Brady Forrest speaking at the Shanghai hackerspace in November.
Brady Forrest speaking at the Shanghai hackerspace in November.

What do you think about the Washington Attorney General’s decision to sue a Kickstarter creator for failing to deliver on his promised rewards?

I think it’s a positive, because I think there’s always been the concern of fraud. And this will make people really check their plans before they go on Kickstarter, or Indiegogo, or any of these other crowdfunding sites. Backers will come in more informed. And hopefully, the companies, instead of deciding to launch as soon as they have an idea, will make sure they know how that idea can be made. And if they want to make a thousand, that they can actually make a thousand before they put that up there.
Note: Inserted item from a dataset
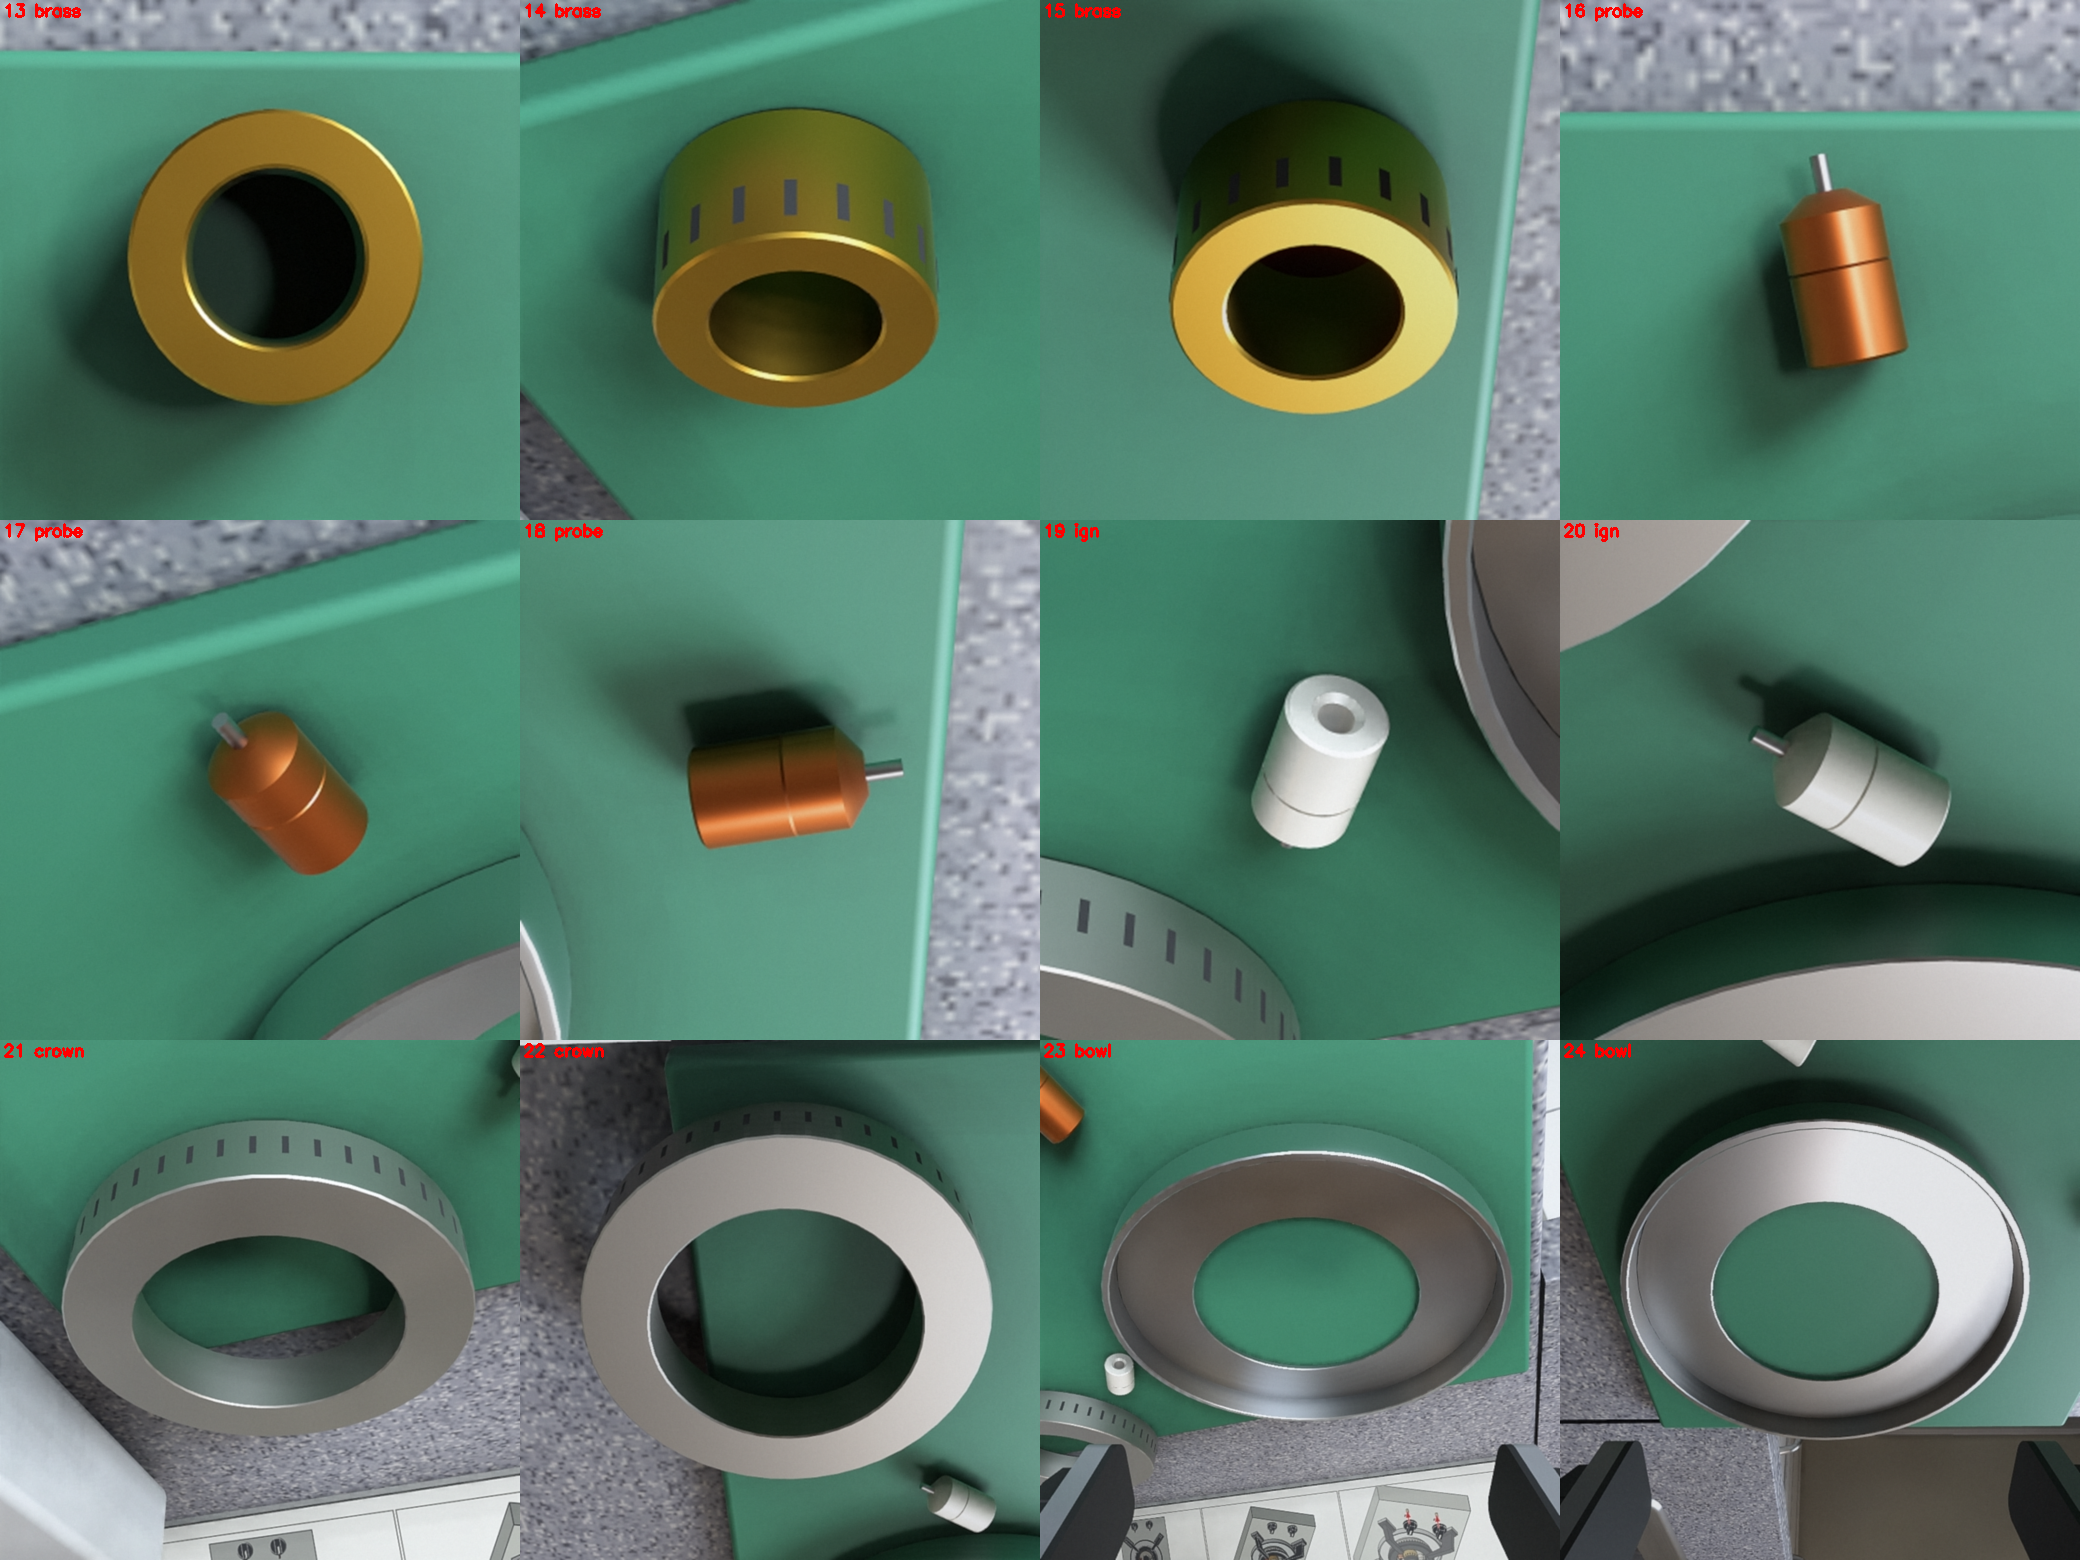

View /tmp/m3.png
And that they’re pricing it in such a way that it works for them.

If I see a Kickstarter that has a t-shirt for sale, and the t-shirt costs less than 30 dollars, then I know they’re not making any money off the t-shirt, or it’s an incredibly crappy t-shirt, so either way they’re screwing up.

How valuable is it to have companies in the incubator visit China as a part of Highway1’s program?

I think it’s probably one of the most valuable parts (of the program), because you get access to these factories in a way you wouldn’t otherwise. And you wouldn’t know what is possible if you weren’t over there. and then, because we’re part of PCH, we have access to factories that nobody else would.

So you get to see production at scale. And you start to understand more about the process, because you have to come up with something that can be made by people 10,000 miles away, who don’t speak your language.